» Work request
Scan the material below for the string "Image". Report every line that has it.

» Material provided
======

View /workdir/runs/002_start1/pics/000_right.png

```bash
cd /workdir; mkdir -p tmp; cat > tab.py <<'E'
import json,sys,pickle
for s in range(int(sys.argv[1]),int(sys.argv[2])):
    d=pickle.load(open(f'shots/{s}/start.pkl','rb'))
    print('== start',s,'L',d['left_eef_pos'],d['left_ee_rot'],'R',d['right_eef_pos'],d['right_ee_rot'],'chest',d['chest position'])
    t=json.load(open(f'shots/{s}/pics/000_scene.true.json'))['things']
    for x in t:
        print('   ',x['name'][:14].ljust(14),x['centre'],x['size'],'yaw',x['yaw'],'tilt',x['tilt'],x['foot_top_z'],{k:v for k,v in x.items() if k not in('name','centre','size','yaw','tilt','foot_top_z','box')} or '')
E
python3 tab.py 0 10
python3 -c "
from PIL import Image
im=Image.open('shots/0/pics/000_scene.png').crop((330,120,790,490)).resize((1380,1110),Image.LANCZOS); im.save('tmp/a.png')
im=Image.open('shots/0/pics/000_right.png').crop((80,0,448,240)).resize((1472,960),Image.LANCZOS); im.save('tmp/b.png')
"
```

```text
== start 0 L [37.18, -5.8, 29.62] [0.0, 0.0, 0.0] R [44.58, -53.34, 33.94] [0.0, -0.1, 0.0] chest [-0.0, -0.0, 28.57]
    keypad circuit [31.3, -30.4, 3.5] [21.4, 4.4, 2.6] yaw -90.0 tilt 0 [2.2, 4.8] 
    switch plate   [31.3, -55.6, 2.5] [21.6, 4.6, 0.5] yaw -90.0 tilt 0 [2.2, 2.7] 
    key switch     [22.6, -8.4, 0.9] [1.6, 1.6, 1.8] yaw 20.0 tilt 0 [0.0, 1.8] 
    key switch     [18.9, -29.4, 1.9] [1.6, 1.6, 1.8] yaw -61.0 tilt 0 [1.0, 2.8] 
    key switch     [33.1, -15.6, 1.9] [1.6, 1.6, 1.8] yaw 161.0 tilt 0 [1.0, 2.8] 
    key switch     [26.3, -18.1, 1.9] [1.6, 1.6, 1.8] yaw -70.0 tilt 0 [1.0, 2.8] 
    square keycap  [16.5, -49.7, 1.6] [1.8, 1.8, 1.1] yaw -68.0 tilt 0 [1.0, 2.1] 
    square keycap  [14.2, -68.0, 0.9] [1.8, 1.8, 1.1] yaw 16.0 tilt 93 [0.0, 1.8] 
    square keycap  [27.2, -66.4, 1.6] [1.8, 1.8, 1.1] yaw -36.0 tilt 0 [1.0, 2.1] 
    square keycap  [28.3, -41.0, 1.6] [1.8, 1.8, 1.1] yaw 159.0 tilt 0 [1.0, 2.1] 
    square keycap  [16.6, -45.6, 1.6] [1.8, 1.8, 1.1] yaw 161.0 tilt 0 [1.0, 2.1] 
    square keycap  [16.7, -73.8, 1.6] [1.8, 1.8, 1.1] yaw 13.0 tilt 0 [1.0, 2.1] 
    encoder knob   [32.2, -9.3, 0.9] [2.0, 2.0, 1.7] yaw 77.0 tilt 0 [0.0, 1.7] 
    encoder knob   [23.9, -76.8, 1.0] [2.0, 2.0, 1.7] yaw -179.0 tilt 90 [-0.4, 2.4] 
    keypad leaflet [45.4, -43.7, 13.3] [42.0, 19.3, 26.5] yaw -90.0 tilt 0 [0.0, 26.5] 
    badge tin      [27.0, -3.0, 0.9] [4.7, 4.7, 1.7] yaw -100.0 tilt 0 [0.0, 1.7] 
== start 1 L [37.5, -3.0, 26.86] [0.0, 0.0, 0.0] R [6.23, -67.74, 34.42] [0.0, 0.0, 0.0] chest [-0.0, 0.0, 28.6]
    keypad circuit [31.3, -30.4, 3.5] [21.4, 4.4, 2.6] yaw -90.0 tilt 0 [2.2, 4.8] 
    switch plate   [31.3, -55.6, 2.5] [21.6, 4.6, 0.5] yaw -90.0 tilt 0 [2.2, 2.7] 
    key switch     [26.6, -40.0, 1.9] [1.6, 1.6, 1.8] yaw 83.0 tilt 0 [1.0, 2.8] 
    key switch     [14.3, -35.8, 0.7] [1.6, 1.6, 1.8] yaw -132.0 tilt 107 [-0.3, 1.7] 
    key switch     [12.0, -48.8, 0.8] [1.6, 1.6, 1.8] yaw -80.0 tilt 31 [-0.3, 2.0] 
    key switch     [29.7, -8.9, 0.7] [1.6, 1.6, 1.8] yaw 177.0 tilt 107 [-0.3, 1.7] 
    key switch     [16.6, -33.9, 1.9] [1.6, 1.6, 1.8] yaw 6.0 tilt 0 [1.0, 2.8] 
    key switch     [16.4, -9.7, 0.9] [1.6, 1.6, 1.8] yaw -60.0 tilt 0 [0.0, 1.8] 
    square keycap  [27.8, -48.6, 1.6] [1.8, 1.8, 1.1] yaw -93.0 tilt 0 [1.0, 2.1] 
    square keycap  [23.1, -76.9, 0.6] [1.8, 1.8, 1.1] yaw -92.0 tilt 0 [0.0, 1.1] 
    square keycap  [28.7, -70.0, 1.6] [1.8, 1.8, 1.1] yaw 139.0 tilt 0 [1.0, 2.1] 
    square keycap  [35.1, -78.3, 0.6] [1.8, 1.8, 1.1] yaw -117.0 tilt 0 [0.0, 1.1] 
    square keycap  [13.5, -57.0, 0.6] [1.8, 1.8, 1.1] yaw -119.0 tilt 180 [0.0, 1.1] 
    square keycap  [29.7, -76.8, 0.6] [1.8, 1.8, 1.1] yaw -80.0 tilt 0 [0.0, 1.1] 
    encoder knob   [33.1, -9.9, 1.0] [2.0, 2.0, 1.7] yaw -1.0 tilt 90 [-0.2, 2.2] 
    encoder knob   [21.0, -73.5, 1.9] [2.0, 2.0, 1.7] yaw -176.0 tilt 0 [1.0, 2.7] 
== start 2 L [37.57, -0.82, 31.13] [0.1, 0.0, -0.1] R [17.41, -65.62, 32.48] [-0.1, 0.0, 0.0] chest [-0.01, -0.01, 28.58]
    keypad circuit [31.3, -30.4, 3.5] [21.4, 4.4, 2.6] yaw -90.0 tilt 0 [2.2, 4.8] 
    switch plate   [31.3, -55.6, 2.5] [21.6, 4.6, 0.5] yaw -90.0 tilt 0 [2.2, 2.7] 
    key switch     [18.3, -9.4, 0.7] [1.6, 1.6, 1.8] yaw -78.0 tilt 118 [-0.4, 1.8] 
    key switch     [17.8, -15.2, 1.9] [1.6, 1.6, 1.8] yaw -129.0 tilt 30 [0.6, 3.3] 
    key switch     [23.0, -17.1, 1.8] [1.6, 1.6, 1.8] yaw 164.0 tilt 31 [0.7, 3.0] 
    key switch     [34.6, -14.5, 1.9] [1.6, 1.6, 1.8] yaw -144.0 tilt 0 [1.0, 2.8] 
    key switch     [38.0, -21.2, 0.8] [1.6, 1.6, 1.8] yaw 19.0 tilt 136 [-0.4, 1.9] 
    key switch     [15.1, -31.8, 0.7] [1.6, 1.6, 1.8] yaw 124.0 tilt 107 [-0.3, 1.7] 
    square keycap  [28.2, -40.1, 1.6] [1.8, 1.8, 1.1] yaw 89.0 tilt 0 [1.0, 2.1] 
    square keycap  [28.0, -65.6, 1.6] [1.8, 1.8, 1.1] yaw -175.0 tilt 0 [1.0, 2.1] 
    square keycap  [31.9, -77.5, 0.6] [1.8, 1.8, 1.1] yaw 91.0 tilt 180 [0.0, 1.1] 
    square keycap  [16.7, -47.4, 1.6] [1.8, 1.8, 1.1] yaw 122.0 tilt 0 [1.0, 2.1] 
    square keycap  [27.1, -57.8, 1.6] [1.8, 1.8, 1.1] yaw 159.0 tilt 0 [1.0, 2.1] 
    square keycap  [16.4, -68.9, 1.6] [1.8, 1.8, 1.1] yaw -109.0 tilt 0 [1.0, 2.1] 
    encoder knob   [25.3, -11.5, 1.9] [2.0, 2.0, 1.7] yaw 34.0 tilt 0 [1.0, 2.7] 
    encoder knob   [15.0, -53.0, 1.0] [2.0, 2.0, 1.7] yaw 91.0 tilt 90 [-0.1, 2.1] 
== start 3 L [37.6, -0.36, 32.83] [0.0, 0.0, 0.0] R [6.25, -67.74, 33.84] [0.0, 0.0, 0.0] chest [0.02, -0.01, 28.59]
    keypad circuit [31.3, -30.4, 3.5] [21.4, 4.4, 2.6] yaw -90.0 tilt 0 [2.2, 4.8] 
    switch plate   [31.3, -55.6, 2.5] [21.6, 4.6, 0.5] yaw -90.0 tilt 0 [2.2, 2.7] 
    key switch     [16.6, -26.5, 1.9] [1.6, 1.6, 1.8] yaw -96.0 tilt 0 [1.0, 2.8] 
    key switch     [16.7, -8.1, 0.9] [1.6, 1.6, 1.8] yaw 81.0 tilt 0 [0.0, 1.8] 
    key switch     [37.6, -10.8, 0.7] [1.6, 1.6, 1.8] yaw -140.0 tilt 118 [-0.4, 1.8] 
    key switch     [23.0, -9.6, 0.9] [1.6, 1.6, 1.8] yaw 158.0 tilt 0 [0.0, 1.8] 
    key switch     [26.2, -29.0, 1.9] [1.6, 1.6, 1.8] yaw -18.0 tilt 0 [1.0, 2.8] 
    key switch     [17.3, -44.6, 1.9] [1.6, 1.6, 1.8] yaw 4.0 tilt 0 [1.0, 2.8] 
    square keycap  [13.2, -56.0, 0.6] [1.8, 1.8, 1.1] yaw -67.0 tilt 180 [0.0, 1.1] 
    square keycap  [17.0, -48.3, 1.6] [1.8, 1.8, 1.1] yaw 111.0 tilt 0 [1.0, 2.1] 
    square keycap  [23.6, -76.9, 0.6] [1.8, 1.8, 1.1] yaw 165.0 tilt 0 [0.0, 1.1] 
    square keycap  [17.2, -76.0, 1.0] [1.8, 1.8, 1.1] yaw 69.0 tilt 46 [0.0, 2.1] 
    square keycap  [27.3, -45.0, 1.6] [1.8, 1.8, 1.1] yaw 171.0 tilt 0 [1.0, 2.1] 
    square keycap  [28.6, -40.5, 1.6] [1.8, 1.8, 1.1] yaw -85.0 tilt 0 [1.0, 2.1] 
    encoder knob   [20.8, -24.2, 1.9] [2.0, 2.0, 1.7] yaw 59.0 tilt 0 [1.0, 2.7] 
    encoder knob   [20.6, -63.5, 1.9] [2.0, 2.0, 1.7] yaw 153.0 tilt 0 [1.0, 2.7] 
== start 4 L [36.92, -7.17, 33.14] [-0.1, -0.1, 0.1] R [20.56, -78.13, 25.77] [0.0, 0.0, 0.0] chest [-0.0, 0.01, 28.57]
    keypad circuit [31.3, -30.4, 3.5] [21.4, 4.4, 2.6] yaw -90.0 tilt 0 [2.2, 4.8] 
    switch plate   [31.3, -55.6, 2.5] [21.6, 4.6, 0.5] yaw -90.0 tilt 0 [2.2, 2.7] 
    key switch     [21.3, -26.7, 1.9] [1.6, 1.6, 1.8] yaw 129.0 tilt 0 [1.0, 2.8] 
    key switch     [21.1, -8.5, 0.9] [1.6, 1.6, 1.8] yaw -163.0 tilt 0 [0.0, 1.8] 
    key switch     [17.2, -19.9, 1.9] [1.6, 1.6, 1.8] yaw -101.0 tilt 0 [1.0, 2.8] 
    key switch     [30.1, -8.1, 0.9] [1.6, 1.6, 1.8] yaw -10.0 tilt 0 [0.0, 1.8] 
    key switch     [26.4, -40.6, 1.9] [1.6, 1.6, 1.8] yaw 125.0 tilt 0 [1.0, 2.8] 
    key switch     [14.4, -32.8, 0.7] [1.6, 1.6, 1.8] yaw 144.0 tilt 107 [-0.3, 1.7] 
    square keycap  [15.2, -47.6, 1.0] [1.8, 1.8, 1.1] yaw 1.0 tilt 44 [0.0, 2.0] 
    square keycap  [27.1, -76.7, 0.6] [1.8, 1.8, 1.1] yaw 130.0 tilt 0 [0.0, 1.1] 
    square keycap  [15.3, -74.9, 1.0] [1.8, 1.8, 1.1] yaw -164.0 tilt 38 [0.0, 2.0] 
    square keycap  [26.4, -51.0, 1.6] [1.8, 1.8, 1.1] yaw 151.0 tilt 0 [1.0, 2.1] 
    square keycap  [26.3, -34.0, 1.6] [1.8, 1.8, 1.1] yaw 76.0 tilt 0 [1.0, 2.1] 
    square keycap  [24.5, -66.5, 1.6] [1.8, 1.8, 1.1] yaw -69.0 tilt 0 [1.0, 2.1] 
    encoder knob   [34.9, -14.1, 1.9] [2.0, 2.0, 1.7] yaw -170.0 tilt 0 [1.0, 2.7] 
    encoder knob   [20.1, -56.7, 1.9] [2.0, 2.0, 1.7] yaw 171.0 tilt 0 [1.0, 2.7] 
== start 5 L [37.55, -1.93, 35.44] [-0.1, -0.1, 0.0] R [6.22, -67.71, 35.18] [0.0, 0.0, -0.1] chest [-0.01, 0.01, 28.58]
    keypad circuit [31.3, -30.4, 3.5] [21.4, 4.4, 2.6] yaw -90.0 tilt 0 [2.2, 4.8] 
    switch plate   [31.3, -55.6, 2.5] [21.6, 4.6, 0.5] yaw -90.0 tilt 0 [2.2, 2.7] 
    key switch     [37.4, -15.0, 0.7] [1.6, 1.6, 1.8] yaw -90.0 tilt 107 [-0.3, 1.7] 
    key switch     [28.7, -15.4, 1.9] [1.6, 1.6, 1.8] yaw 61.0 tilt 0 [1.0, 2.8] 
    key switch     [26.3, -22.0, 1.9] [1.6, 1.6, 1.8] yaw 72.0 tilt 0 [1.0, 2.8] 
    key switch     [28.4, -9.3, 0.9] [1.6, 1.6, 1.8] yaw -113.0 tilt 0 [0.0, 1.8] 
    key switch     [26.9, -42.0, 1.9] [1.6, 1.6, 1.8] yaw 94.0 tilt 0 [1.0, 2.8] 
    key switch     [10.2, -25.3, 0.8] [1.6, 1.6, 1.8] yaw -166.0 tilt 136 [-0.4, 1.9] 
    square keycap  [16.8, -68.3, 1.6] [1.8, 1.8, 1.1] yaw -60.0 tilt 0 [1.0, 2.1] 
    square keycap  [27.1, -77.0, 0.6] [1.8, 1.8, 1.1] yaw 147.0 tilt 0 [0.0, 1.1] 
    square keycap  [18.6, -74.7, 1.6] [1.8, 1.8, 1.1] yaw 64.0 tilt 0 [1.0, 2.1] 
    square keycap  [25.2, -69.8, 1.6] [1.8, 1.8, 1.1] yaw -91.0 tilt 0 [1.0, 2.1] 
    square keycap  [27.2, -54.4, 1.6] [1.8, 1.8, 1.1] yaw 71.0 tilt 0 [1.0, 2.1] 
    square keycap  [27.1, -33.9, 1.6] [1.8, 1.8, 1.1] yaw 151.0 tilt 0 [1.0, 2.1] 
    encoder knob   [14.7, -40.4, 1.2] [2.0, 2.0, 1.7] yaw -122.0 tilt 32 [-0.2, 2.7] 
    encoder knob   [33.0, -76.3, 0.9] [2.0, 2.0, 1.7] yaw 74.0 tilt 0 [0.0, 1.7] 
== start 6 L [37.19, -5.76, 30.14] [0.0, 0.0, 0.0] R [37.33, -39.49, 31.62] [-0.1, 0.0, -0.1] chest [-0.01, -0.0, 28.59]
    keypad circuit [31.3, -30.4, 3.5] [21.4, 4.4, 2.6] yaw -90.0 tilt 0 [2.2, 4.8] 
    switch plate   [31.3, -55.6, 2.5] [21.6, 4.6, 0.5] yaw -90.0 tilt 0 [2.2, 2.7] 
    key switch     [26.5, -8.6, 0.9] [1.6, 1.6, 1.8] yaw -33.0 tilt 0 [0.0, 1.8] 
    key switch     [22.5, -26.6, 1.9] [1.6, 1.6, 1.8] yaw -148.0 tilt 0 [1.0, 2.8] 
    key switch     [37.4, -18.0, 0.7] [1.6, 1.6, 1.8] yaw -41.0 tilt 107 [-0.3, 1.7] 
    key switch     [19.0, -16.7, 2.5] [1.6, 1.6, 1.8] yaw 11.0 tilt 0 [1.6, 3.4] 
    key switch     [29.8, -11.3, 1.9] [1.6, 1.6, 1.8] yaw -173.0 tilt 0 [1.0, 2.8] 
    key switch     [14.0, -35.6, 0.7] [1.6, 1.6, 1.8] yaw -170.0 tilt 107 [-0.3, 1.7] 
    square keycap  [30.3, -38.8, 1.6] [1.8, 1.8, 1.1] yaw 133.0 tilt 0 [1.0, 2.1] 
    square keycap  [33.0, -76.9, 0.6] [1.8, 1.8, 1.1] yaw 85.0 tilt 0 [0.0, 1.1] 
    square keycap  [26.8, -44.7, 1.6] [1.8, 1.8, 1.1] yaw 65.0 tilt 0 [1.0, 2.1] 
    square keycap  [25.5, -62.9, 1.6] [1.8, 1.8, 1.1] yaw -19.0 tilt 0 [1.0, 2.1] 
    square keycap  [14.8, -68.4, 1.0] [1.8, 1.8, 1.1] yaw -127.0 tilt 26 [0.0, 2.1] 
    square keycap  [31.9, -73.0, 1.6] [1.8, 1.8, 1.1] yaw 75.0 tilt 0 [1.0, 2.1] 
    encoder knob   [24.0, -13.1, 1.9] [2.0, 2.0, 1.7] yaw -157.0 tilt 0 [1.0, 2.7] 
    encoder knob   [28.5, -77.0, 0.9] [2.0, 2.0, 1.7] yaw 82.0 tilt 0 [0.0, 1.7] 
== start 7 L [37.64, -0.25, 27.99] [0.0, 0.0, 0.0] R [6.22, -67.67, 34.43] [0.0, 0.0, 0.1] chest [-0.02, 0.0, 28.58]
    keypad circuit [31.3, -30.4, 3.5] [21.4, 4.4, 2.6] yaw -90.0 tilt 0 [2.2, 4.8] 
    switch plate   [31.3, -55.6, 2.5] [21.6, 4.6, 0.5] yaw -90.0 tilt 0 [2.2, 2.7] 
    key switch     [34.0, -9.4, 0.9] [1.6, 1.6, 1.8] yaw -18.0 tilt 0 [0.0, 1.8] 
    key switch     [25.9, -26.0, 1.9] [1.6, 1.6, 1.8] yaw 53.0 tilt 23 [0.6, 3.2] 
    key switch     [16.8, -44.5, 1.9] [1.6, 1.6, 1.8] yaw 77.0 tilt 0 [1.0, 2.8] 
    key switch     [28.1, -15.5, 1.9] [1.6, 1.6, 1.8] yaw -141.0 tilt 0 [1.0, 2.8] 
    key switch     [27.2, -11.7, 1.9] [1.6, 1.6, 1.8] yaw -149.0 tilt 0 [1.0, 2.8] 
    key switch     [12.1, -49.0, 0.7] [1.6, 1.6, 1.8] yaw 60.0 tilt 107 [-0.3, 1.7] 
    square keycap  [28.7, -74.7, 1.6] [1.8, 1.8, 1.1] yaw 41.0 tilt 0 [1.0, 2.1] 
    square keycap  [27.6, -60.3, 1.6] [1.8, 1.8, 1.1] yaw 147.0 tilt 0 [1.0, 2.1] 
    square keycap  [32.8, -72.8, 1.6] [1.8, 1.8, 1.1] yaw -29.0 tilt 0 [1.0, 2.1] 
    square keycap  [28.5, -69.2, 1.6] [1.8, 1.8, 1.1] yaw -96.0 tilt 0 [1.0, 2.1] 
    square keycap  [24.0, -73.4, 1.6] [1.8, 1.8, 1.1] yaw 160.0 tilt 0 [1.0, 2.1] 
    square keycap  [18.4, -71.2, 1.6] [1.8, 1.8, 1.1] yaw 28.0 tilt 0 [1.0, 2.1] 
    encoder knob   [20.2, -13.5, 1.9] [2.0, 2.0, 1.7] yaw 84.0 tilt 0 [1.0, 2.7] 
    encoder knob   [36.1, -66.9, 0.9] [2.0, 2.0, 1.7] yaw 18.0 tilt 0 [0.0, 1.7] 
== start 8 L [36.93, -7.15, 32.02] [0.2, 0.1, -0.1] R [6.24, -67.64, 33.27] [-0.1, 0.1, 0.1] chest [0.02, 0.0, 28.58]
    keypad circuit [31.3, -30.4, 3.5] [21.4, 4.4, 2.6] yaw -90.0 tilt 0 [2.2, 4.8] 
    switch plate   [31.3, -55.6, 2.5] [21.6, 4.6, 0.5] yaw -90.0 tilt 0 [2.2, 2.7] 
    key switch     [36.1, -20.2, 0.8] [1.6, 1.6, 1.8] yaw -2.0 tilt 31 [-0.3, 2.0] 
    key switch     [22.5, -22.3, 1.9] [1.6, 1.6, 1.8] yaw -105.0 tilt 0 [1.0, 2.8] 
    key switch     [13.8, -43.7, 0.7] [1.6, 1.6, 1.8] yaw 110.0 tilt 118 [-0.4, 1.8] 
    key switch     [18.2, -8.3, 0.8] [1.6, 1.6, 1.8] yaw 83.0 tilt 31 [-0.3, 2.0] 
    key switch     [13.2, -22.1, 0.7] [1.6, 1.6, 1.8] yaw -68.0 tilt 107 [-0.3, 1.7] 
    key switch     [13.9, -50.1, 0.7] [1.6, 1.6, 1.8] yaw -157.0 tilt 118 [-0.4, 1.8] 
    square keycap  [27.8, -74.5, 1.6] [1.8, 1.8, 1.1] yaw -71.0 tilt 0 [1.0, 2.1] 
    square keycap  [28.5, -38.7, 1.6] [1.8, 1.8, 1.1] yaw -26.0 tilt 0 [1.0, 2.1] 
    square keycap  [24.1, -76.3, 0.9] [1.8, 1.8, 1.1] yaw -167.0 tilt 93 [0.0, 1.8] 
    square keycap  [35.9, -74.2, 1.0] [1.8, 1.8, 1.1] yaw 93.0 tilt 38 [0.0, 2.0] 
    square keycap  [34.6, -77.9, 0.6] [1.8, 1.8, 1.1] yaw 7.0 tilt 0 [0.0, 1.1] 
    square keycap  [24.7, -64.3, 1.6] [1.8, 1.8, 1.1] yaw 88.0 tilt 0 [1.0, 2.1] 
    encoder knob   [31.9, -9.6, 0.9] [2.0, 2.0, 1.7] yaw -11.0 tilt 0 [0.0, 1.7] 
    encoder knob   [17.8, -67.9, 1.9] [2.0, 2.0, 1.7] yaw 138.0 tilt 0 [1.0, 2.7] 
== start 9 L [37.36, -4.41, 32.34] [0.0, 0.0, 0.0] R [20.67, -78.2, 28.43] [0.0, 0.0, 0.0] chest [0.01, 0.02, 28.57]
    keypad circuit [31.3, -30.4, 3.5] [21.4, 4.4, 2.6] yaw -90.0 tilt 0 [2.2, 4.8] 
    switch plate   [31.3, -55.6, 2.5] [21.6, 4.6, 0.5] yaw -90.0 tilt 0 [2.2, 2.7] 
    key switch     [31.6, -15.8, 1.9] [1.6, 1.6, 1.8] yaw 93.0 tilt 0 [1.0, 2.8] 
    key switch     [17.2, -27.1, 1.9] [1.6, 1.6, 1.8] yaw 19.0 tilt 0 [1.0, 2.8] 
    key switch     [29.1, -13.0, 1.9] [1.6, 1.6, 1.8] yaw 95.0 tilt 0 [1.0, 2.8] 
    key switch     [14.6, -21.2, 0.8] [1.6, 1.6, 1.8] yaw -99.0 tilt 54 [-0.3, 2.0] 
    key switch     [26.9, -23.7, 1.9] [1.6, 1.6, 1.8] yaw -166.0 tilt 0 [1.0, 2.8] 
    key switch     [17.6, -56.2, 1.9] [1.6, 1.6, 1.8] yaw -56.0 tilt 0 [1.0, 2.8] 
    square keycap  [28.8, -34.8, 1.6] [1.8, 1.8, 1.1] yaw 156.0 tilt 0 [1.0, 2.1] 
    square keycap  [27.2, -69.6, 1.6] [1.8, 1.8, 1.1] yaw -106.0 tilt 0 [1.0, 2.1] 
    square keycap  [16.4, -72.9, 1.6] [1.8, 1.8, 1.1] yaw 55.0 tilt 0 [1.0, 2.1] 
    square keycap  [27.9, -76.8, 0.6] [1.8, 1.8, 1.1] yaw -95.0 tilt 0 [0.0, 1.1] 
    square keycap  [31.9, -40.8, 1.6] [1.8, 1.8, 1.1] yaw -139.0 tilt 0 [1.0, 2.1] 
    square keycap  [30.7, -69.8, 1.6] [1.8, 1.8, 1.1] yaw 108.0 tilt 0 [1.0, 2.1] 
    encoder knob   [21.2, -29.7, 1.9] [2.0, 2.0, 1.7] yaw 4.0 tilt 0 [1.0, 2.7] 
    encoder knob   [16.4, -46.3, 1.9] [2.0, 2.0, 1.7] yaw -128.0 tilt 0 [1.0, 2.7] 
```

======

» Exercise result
from PIL import Image
im=Image.open('shots/0/pics/000_scene.png').crop((330,120,790,490)).resize((1380,1110),Image.LANCZOS); im.save('tmp/a.png')
im=Image.open('shots/0/pics/000_right.png').crop((80,0,448,240)).resize((1472,960),Image.LANCZOS); im.save('tmp/b.png')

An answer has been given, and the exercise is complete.